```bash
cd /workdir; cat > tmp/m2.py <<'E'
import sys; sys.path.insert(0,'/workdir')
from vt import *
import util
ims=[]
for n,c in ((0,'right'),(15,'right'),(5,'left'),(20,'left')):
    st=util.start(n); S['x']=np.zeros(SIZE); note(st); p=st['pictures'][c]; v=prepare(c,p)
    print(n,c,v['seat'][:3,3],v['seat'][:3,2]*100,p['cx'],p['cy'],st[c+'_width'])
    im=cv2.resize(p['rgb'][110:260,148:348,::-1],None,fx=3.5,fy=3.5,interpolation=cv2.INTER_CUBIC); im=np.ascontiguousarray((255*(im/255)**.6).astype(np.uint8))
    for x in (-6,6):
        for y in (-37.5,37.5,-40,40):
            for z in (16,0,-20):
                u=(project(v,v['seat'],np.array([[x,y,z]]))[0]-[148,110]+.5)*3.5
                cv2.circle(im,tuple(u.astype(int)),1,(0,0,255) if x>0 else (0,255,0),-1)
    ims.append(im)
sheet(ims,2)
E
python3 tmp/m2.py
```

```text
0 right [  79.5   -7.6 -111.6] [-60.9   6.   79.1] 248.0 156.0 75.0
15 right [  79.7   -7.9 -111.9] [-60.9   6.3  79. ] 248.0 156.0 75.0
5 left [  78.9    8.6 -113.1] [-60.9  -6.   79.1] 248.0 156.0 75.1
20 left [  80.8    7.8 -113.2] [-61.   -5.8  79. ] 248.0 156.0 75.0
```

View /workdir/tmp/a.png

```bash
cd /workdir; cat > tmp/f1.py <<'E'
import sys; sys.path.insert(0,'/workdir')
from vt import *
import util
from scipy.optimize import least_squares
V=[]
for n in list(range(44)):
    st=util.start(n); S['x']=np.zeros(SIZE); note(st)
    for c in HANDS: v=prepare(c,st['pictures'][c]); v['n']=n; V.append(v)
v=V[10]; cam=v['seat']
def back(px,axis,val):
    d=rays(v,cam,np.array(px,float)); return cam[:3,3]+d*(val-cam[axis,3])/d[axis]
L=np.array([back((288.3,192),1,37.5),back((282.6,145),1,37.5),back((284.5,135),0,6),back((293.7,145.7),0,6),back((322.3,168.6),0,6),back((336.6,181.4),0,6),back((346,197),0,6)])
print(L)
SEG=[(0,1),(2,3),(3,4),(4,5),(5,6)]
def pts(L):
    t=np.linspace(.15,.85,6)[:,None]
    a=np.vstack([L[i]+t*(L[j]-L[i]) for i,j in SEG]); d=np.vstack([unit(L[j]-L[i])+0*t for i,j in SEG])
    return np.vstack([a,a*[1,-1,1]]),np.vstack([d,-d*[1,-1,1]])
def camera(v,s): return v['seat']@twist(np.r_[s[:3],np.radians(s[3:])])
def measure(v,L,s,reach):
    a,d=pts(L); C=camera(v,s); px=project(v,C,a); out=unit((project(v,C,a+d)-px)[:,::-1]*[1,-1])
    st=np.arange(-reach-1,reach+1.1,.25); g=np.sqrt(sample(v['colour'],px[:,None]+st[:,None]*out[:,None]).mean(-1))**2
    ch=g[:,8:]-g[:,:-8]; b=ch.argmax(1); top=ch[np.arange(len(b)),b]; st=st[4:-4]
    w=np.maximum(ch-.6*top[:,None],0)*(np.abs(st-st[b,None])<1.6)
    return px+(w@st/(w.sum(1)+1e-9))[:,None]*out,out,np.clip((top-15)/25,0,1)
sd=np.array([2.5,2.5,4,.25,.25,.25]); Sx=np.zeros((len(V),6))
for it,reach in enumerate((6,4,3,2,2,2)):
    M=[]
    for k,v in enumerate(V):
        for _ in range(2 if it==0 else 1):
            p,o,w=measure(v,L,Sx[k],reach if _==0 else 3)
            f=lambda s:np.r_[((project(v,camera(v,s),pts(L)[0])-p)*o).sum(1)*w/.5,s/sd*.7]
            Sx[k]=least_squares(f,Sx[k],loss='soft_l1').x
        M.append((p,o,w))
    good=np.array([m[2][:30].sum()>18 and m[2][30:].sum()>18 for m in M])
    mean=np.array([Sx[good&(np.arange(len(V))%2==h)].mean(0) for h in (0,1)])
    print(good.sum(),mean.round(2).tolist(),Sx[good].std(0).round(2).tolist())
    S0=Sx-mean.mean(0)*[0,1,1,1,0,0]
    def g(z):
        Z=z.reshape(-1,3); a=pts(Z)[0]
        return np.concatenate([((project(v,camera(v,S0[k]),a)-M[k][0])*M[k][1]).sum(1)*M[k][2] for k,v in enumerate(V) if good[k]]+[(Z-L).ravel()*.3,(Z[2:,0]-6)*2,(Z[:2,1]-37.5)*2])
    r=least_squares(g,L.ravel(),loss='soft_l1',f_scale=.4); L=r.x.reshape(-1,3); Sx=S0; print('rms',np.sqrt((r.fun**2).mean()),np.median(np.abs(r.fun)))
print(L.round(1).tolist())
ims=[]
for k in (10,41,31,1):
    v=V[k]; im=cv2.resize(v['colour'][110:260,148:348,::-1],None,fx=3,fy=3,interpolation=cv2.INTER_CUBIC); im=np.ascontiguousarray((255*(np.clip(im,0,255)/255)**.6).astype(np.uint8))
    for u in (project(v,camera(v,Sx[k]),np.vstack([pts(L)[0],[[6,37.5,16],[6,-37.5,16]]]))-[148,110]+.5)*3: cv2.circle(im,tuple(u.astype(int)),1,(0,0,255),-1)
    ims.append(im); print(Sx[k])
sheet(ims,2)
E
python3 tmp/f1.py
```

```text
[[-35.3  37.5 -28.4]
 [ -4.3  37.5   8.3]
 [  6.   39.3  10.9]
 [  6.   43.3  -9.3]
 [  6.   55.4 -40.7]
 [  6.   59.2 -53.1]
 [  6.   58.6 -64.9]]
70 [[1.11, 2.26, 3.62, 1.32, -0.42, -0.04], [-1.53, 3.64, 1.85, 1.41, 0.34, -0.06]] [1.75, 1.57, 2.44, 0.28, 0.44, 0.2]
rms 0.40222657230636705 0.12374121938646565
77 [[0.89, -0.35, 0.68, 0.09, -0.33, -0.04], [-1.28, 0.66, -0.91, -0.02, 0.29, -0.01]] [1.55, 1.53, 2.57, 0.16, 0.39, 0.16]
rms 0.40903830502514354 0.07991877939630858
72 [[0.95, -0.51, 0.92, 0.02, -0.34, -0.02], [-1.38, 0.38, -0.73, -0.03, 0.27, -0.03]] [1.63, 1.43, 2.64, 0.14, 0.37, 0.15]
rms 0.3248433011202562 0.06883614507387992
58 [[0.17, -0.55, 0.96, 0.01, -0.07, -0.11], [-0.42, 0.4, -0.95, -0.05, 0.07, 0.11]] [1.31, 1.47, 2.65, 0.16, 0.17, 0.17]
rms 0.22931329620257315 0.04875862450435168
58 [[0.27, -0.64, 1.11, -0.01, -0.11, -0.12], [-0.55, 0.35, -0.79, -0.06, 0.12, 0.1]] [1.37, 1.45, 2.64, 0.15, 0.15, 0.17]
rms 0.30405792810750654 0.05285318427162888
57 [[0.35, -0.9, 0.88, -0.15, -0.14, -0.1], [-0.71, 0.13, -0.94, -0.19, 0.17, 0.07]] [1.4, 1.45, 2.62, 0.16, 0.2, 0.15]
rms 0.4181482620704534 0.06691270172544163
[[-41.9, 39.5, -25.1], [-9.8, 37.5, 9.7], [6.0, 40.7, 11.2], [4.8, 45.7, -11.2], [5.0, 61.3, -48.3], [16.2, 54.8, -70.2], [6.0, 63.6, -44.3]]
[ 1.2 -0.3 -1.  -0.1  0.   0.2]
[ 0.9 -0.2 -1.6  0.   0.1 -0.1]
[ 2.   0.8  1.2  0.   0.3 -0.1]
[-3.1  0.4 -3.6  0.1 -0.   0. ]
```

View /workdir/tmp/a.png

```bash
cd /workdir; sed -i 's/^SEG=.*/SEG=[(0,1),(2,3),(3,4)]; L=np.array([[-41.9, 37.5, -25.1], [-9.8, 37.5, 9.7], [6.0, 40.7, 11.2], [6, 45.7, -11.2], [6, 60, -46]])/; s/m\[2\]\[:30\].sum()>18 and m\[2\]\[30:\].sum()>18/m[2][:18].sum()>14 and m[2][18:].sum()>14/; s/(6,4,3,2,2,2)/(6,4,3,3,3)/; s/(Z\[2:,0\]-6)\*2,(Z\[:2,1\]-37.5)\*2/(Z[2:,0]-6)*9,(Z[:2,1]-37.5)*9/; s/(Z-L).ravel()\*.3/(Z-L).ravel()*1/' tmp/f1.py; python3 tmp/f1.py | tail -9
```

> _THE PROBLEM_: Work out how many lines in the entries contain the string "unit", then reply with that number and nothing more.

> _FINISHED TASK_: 2